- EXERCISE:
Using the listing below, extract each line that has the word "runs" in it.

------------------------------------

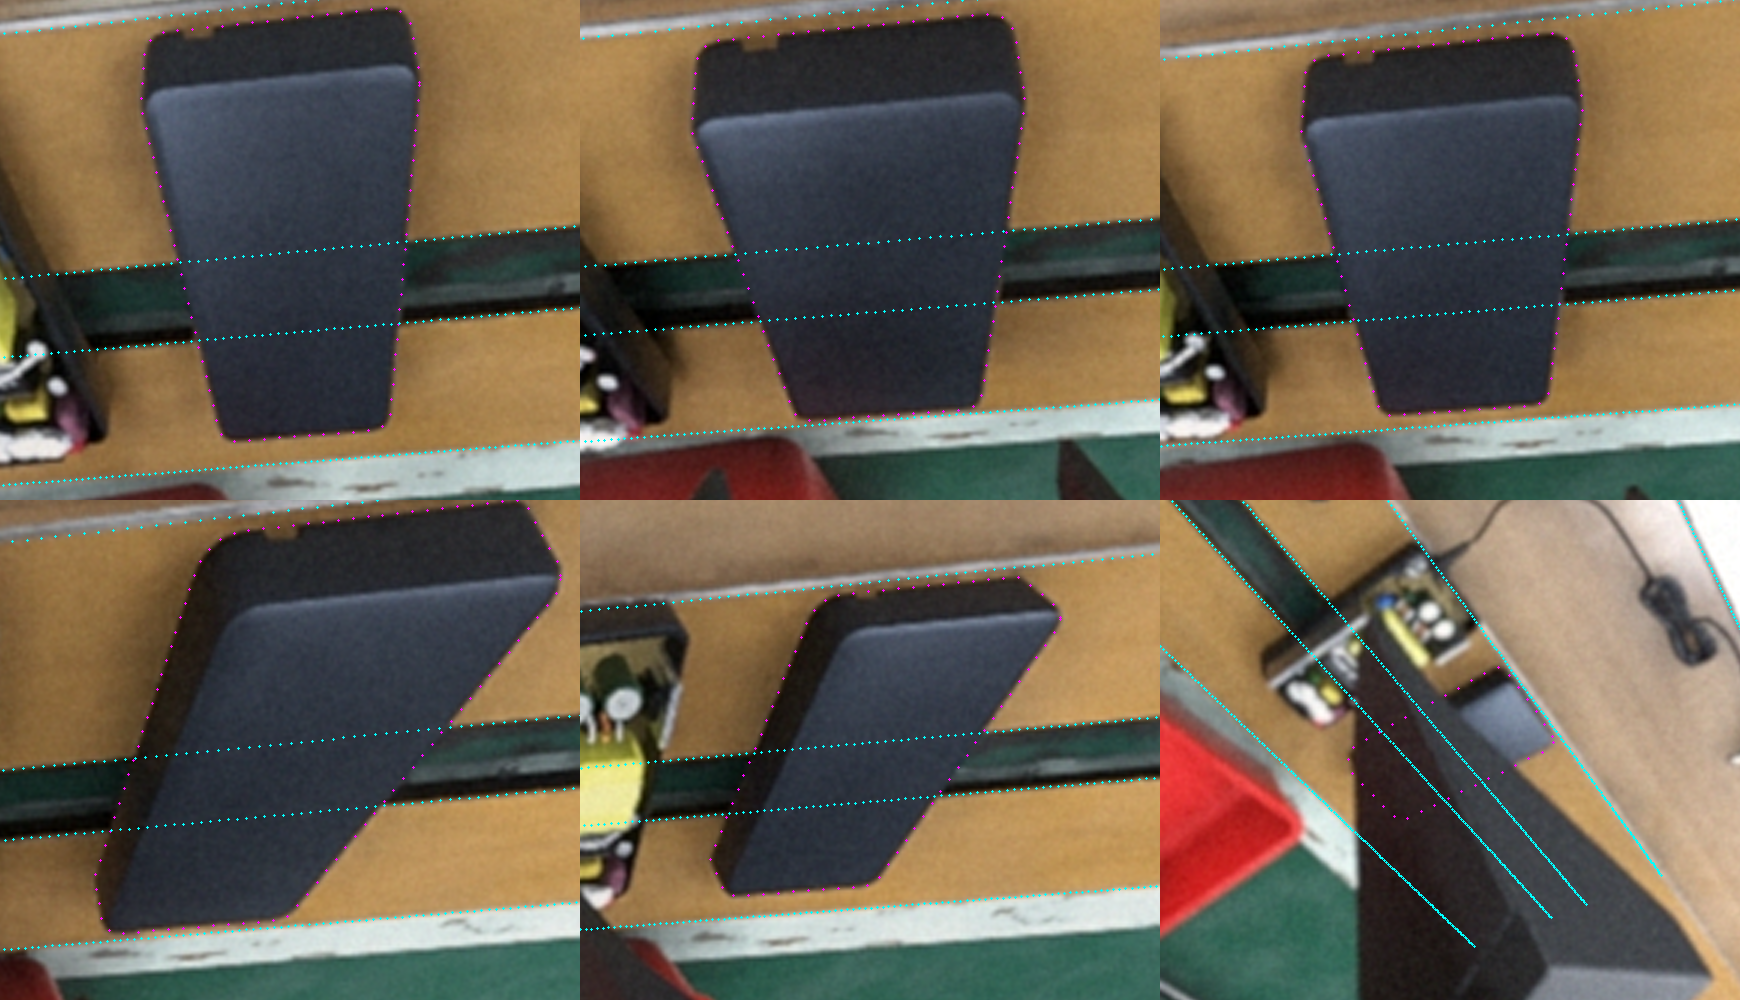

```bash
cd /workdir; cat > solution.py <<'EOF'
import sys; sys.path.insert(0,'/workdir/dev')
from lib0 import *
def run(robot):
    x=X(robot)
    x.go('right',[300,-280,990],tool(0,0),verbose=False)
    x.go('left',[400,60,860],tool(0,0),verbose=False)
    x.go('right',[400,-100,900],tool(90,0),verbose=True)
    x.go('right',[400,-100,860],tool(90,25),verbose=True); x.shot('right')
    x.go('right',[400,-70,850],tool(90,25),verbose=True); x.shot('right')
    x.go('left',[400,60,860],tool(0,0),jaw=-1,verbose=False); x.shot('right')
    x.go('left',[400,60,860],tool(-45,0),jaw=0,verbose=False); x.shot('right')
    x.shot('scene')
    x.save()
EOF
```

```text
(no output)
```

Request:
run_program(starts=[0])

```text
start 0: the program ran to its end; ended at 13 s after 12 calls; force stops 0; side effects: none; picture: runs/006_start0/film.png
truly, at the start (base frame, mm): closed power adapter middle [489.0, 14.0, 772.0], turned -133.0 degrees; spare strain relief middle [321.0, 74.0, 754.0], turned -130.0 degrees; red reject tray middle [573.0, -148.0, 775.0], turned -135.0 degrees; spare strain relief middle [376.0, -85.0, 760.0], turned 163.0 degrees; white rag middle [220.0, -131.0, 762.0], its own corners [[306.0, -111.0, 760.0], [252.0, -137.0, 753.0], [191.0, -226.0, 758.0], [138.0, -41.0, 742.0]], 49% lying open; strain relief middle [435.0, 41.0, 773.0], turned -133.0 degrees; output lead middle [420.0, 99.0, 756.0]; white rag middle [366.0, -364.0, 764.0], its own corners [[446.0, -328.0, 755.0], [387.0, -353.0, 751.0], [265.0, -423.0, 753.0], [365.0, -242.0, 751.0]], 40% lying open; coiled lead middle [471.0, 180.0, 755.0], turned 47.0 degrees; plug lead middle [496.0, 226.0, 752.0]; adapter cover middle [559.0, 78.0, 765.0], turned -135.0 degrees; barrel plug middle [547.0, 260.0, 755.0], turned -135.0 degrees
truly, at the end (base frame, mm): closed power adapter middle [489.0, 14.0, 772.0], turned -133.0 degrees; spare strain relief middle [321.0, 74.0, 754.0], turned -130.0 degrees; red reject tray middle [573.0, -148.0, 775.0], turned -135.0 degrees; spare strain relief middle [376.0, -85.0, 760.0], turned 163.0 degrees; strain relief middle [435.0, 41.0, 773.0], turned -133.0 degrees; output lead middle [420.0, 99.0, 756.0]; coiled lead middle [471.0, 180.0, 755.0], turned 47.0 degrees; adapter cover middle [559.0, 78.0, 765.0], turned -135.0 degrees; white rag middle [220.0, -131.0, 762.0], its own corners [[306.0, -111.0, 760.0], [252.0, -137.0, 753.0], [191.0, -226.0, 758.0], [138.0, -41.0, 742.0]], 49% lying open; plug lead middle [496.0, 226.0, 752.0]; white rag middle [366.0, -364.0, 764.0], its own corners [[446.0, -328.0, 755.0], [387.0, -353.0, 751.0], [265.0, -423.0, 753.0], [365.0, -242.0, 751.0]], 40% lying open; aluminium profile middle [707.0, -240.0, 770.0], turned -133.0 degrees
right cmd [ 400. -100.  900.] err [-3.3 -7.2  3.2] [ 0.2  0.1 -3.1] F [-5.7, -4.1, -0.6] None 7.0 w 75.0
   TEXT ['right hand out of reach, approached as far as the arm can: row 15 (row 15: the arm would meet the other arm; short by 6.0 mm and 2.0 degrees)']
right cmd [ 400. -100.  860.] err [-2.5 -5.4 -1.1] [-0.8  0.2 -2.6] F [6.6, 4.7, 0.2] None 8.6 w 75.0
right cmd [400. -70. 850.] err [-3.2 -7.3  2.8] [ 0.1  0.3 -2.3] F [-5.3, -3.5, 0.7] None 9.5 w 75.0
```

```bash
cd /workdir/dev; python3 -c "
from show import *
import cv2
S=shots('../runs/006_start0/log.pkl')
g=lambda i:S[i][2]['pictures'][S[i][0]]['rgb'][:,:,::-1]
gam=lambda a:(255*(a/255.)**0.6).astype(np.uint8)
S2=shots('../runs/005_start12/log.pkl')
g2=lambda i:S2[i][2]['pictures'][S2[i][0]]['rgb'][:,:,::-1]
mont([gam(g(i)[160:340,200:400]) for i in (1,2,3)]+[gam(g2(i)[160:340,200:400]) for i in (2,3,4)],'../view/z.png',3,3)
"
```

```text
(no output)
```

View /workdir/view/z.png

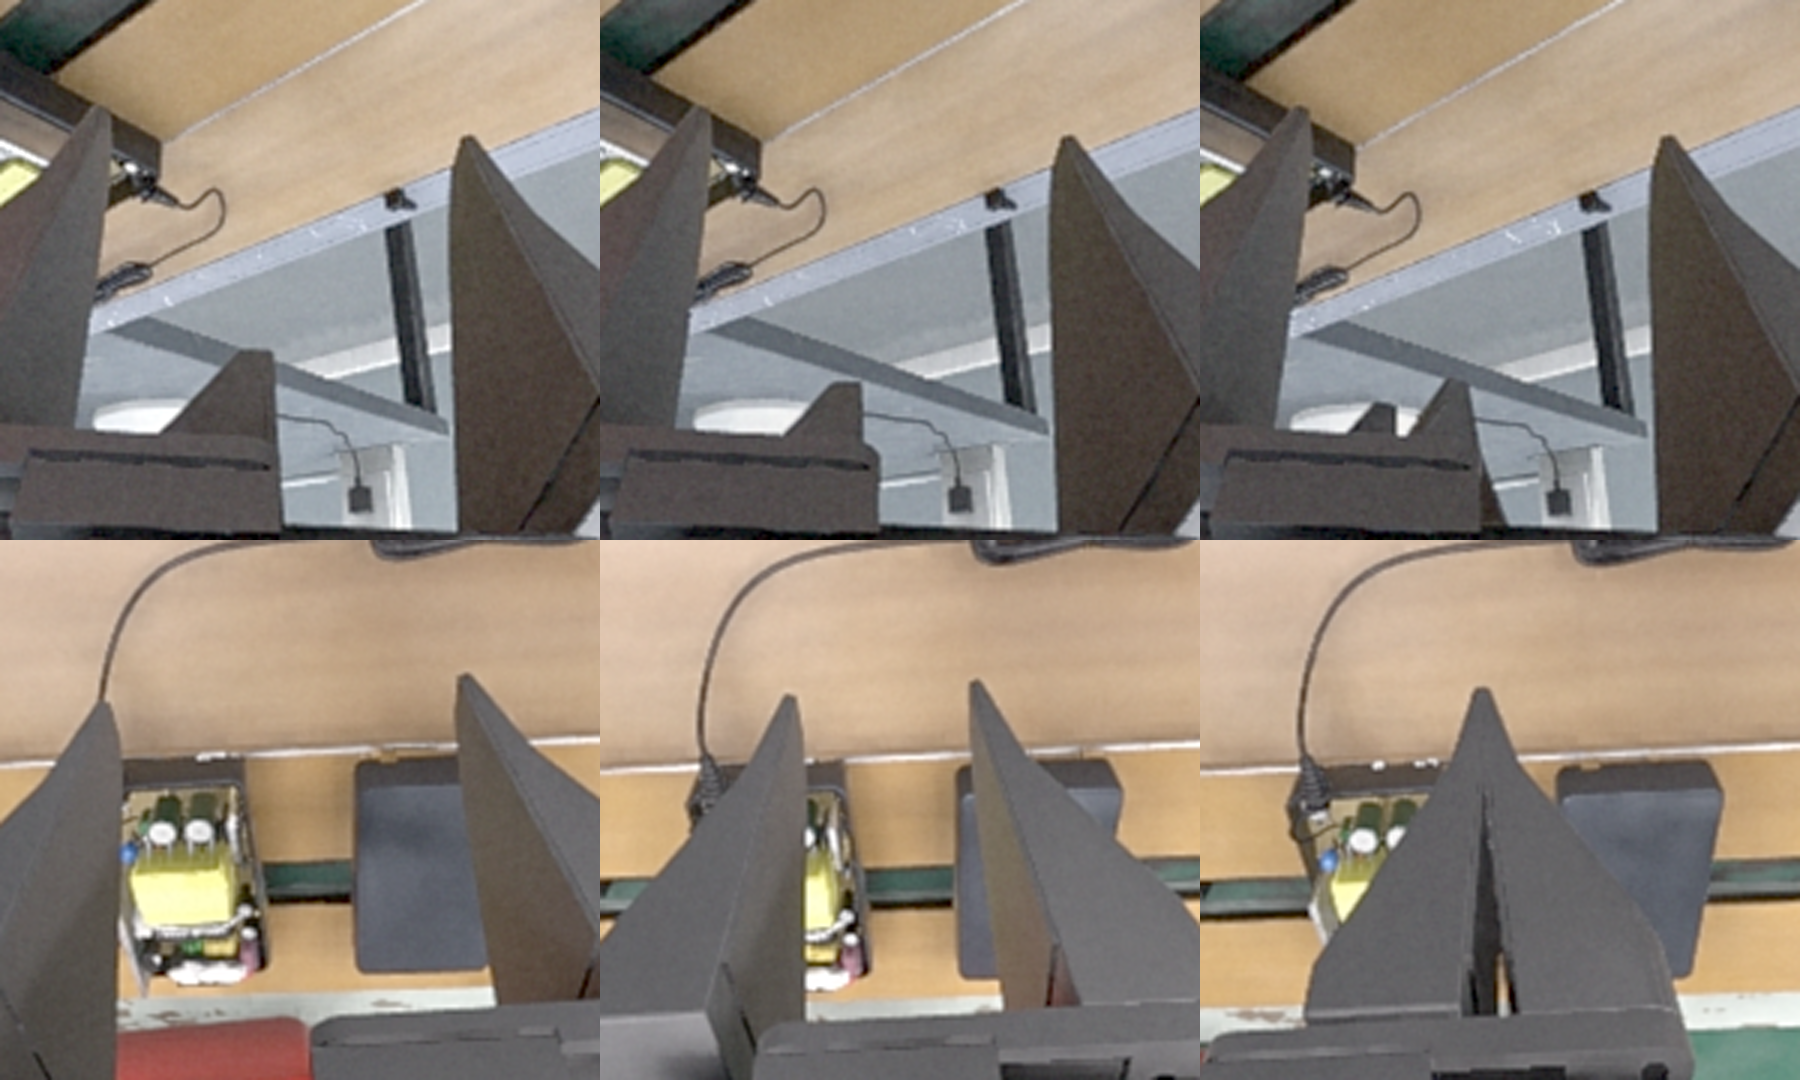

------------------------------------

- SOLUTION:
start 0: the program ran to its end; ended at 13 s after 12 calls; force stops 0; side effects: none; picture: runs/006_start0/film.png
S=shots('../runs/006_start0/log.pkl')
S2=shots('../runs/005_start12/log.pkl')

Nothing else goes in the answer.